Before you attempt any downgrade, familiarize yourself with the content of this document.

Once upgraded to 3.4, you cannot downgrade to a 3.2.7 or earlier version. You can only downgrade to a 3.2.8 or later version.

Optional but Recommended. Create a backup of your database.

Before downgrading the binaries, you must downgrade the feature compatibility version and remove any 3.4 features incompatible with 3.2 or earlier versions as outlined below. These steps are necessary only if featureCompatibilityVersion has ever been set to "3.4".

  1. Connect a mongo shell to the mongod instance.

  2. Downgrade the featureCompatibilityVersion to "3.2".

    db.adminCommand({setFeatureCompatibilityVersion: "3.2"})

    This command must perform writes to an internal system collection.

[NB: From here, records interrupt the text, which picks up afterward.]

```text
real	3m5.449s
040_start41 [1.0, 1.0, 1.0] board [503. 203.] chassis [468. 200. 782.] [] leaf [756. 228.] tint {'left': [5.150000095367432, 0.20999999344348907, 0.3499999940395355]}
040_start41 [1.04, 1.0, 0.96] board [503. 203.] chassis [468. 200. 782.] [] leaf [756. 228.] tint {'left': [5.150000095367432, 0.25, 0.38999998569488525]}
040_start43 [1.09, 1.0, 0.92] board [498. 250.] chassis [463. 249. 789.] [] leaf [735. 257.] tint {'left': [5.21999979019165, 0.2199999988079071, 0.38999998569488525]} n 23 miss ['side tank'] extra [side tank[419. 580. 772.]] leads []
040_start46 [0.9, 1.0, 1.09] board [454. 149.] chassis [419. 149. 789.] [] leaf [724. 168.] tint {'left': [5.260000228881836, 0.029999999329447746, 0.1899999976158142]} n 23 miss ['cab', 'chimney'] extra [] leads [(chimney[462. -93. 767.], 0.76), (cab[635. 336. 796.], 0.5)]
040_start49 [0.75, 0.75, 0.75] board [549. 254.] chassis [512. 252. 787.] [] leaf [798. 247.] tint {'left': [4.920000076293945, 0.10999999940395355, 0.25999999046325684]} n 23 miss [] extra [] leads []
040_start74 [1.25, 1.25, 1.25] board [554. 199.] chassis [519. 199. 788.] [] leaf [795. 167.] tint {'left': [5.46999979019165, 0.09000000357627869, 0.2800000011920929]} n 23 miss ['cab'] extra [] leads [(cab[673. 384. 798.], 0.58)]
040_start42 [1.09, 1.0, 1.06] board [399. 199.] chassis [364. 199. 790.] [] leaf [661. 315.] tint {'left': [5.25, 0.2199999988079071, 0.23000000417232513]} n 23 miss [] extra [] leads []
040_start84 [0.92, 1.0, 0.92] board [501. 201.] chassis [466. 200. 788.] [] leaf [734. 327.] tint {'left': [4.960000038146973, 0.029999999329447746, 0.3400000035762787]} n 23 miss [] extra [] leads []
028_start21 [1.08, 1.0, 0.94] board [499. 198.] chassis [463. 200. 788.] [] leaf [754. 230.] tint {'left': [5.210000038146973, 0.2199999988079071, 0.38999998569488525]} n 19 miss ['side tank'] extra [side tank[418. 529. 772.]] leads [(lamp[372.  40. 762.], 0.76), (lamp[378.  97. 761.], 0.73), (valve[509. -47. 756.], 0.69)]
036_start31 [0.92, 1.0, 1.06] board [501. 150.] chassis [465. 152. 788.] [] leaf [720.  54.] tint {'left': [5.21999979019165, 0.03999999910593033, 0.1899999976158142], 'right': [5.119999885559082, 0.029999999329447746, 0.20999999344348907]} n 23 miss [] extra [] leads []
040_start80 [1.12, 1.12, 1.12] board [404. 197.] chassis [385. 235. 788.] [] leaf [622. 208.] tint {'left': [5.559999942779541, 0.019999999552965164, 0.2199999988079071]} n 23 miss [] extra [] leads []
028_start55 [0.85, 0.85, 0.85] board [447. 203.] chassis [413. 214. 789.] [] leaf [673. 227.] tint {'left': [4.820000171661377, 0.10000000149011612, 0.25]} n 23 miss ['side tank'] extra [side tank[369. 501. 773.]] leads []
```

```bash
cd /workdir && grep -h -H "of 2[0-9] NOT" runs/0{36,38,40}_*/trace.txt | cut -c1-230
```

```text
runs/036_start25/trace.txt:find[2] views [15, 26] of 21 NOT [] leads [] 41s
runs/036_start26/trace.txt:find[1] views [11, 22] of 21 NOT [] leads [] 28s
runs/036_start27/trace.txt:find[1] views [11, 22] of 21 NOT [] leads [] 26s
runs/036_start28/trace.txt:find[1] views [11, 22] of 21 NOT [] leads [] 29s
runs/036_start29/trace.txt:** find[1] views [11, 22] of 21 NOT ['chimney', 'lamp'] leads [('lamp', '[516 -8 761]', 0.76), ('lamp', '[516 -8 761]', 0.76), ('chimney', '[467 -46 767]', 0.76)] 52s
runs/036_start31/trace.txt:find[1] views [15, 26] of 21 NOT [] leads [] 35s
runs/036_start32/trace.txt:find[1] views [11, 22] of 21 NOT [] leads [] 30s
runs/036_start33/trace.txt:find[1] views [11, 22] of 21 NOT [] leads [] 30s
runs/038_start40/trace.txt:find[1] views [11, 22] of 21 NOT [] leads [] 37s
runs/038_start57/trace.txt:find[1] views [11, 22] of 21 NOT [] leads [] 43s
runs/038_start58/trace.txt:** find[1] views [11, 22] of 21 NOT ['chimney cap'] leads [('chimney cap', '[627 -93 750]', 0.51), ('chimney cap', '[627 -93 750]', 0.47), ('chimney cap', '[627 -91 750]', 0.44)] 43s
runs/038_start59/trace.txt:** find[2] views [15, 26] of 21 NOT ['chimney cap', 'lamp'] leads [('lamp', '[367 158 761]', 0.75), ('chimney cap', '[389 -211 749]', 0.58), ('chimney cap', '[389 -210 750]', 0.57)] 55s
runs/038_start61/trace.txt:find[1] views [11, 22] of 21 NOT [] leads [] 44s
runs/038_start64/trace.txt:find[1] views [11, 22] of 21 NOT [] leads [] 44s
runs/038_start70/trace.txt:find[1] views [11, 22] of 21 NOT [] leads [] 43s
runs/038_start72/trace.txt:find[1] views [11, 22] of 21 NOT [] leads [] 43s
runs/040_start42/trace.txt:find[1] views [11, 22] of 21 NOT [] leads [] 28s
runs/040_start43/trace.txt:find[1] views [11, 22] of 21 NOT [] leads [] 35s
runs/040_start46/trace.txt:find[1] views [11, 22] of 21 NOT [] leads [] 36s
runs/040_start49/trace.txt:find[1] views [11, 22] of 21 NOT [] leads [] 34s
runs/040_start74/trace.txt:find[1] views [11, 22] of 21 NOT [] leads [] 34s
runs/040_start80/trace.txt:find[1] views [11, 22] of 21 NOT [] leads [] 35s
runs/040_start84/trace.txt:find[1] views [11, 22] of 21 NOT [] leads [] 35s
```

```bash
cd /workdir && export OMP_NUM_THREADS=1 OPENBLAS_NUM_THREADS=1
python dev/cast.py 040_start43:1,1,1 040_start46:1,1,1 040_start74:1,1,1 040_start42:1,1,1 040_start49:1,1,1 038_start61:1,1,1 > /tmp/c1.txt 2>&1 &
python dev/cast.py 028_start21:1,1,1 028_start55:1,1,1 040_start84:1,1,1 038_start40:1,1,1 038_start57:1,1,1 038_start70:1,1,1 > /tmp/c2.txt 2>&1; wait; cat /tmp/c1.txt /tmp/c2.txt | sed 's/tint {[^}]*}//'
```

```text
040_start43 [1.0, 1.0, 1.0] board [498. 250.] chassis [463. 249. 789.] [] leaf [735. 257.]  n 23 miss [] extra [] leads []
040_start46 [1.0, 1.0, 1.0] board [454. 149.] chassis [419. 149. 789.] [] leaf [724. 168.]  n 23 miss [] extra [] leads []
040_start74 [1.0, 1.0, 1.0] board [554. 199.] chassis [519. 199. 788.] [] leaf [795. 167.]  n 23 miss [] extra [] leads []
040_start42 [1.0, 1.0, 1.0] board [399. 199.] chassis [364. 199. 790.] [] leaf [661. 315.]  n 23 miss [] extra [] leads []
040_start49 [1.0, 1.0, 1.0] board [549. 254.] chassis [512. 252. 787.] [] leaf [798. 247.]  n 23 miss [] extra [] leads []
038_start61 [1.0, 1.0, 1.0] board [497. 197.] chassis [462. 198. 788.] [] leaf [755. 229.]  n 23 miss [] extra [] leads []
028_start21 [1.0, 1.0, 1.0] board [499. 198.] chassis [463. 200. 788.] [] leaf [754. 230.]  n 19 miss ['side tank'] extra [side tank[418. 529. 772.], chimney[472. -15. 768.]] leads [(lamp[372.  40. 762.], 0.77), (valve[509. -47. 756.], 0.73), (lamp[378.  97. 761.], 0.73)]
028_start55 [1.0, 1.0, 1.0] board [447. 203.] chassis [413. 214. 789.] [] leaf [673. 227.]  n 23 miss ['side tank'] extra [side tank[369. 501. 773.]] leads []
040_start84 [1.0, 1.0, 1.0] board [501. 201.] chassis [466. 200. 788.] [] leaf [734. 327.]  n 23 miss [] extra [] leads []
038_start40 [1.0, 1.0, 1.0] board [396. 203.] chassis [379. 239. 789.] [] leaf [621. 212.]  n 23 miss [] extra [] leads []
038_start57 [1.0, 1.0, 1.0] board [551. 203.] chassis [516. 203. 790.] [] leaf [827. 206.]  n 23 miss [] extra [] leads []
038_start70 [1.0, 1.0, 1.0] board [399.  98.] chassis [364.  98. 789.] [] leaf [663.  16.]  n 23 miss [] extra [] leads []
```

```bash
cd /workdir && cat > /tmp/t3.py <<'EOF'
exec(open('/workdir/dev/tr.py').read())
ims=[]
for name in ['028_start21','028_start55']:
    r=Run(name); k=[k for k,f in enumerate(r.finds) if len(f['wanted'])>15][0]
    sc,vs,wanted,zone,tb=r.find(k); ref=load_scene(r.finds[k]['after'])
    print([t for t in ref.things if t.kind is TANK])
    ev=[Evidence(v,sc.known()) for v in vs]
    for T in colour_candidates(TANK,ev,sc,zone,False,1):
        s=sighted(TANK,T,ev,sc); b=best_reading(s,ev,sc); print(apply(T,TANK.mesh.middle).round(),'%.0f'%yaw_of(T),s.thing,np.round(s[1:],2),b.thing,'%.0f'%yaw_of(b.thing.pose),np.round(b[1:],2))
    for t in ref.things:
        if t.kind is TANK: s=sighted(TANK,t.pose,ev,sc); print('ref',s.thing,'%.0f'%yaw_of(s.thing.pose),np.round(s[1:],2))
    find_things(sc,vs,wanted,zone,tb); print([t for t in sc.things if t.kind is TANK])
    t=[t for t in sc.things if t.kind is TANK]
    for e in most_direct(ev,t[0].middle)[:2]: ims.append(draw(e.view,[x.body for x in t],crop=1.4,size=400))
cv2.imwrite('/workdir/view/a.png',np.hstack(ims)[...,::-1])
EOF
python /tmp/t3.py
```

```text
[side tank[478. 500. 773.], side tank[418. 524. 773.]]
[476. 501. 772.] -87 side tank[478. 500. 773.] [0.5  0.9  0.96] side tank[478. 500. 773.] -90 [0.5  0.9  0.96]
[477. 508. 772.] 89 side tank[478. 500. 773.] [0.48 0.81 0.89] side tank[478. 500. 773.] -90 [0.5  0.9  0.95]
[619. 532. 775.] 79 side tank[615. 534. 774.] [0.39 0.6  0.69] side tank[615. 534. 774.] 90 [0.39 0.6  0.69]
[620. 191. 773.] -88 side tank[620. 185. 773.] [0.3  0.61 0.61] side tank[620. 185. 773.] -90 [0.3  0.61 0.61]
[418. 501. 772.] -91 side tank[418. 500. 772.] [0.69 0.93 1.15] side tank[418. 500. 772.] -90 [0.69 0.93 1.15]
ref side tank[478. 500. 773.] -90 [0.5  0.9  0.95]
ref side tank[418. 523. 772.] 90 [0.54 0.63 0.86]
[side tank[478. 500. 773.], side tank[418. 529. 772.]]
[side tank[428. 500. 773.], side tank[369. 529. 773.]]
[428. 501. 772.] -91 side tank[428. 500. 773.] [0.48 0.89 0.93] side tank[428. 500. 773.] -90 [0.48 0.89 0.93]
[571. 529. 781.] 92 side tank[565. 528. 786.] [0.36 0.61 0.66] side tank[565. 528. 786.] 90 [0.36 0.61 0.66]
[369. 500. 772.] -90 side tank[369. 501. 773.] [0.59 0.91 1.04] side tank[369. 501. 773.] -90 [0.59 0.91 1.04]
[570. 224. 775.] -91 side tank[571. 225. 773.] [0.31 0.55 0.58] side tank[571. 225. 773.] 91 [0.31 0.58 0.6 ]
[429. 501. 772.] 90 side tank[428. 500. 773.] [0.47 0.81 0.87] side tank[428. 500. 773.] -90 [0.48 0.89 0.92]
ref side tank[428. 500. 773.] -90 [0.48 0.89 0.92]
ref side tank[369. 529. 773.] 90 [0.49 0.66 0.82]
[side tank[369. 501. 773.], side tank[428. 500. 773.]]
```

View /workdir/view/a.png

If for any reason the command does not complete successfully, you can safely retry the command on the mongod instance as the operation is idempotent.

If you have defined any views, drop the views before downgrading MongoDB 3.4 to 3.2.

  1. Connect a mongo shell to the mongod instance.

  2. To find views, you can run the following in the mongo shell:

    db.adminCommand("listDatabases").databases.forEach(function(d){
    let mdb = db.getSiblingDB(d.name);
    mdb.getCollectionInfos({type: "view"}).forEach(function(c){
    print(mdb[c.name]);
    });
    });

    In each database that contains views, drop the system.views collection to drop all views in that database.

    If running with access control, you must have privileges to drop the system.views collection for the database. See Create a Role to Drop system.views Collection across Databases.

If you have defined any non-"simple" collation for a collection or an index, remove the collection or index before downgrading MongoDB 3.4 to 3.2.

  1. Connect a mongo shell to the mongod instance.

  2. To find collections with collation specifications, you can run the following in the mongo shell:

    db.adminCommand("listDatabases").databases.forEach(function(d){
    let mdb = db.getSiblingDB(d.name);
    mdb.getCollectionInfos( { "options.collation": { $exists: true } } ).forEach(function(c){
    print(mdb[c.name]);
    });
    });

    You can migrate the content of the collection to a new collection without the collation specification (one way is via the aggregation pipeline stage $out).

  3. To find indexes with collation specification, you can run the following in the mongo shell:

    db.adminCommand("listDatabases").databases.forEach(function(d){
    let mdb = db.getSiblingDB(d.name);
    mdb.getCollectionInfos().forEach(function(c){
    let currentCollection = mdb.getCollection(c.name);
    currentCollection.getIndexes().forEach(function(i){
    if (i.collation){
    printjson(i);
    }
    });
    });
    });

    Drop the indexes with a collation specification. After the downgrade, recreate the dropped indexes.

  1. Connect a mongo shell to the mongod instance.

  2. Convert any data of decimal type. In versions of MongoDB earlier than 3.4, operations against documents that contain decimal type may fail. For some possible conversion options, see Model Monetary Data.

    To detect the presence of decimal, you can run db.collection.validate(true) against the collections which may contain decimal data.

    db.collection.validate(true) reports on decimal data only when featureCompatibilityVersion is "3.2".

If you have v: 2 indexes (i.e. the default version for indexes created in MongoDB 3.4 if featureCompatibilityVersion: "3.4"), reindex the collection to recreate all indexes on the collection as v: 1 before downgrading MongoDB.

  1. Connect a mongo shell to the mongod instance.

  2. To find indexes with v: 2, you can run the following in the mongo shell:

    db.adminCommand("listDatabases").databases.forEach(function(d){
    let mdb = db.getSiblingDB(d.name);
    mdb.getCollectionInfos().forEach(function(c){
    let currentCollection = mdb.getCollection(c.name);
    currentCollection.getIndexes().forEach(function(i){
    if (i.v === 2){
    printjson(i);
    }
    });
    });
    });
1

Using either a package manager or a manual download, get the latest release in the 3.2 series. If using a package manager, add a new repository for the 3.2 binaries, then perform the actual downgrade process.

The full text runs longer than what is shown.